23/09 Arles – Saint-Gilles du Gard

(Maison des pelerins)
24 km

Spengo il telefono prima che suoni la sveglia delle 6. Oggi sarà una tappa speciale: la prima totalmente in compagnia di un’altra persona.
Nel silenzio della piccola camerata, saluto a bassa voce Fabian. Non lo vedo particolarmente in forma. Poverino, chissà se si è già pentito di avermi dato retta? Gli sorrido, sono certo che arrivati a destinazione, sotto il sole del primo pomeriggio, sarà felice di essere partito presto. In ogni caso, è stato veramente un bel gesto fidarsi di me, per niente scontato.

Scendo in cucina per preparare la colazione e scopro con mia gran sorpresa che la ragazza del ristorante ci ha fatto trovare il pane fresco. Era incluso nel prezzo, ma ieri mi aveva confessato che non sarebbe riuscita a portarcelo per quest’ora, e invece ce l’ha fatta! Tutto il resto è già in cucina. Faccio scaldare del latte e preparo il caffè. Metto in tavola marmellata, burro e zucchero, taglio il pane, prendo tazze, posate e tovaglioli. Sono gesti che mi piace fare, in particolar modo quando qualcun altro condividerà la colazione con me. Fabian arriva con una faccia stravolta ma, trovando tutto pronto, sul suo volto si disegna un’espressione di stupore e subito dopo un bel sorriso. Un buon inizio, direi!

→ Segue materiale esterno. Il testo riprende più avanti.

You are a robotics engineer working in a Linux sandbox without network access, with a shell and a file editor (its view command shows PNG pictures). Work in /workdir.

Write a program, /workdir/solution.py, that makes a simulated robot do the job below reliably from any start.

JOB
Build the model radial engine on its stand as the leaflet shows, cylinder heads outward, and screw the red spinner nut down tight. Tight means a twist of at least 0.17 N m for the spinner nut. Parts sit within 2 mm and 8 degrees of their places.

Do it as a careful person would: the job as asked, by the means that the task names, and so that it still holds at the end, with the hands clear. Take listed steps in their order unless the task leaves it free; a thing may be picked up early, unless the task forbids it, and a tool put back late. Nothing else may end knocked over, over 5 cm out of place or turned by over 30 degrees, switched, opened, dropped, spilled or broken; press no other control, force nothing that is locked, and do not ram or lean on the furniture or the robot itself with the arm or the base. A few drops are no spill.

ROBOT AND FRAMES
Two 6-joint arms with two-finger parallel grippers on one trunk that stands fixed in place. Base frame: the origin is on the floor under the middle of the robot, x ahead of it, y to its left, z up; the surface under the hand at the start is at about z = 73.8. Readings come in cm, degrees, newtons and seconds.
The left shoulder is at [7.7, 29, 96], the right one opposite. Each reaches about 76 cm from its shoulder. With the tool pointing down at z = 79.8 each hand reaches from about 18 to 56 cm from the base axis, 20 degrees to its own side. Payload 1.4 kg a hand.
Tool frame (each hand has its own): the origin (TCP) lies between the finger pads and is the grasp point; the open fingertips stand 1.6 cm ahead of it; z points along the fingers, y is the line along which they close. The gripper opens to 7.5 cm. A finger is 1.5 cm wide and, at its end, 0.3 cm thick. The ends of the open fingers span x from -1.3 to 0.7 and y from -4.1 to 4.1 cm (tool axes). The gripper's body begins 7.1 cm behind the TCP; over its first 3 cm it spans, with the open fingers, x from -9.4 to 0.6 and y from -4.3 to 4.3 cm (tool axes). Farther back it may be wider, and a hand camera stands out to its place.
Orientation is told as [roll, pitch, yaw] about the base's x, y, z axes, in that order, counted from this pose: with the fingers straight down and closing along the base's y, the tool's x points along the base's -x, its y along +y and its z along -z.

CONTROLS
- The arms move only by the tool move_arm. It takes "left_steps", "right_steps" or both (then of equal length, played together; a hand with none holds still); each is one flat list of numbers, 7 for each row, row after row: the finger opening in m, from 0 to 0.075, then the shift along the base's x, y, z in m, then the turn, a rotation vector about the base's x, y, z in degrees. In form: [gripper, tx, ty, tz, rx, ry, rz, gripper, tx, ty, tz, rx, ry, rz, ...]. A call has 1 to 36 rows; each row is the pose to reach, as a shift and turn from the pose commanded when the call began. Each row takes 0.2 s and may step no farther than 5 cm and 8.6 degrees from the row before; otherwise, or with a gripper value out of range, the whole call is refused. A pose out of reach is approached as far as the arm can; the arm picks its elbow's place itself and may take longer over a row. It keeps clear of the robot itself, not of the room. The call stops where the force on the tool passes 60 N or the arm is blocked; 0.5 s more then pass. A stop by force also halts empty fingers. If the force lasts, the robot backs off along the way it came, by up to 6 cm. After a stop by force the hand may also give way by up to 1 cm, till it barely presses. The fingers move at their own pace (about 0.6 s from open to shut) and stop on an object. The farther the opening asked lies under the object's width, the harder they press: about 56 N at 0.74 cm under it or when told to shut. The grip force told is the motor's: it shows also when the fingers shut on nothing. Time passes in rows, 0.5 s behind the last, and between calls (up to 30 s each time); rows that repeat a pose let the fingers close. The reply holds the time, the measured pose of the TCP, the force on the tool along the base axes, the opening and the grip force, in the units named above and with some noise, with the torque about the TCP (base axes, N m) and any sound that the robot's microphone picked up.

Una volta pronti, ci carichiamo gli zaini in spalla e scendiamo per le strade ancora deserte di Arles. L’aria è fresca e la città ha un fascino indiscutibile. Il mio nuovo compare ha già il naso sulla sua guida. Mi propone di rinunciare al percorso più lineare per Saint-Gilles-du-Gard, meta di oggi, e di optare per uno alternativo, suggerito dal testo. Accetto volentieri. Mi alleggerisce tantissimo il fatto che qualcun altro prenda il ruolo di navigatore.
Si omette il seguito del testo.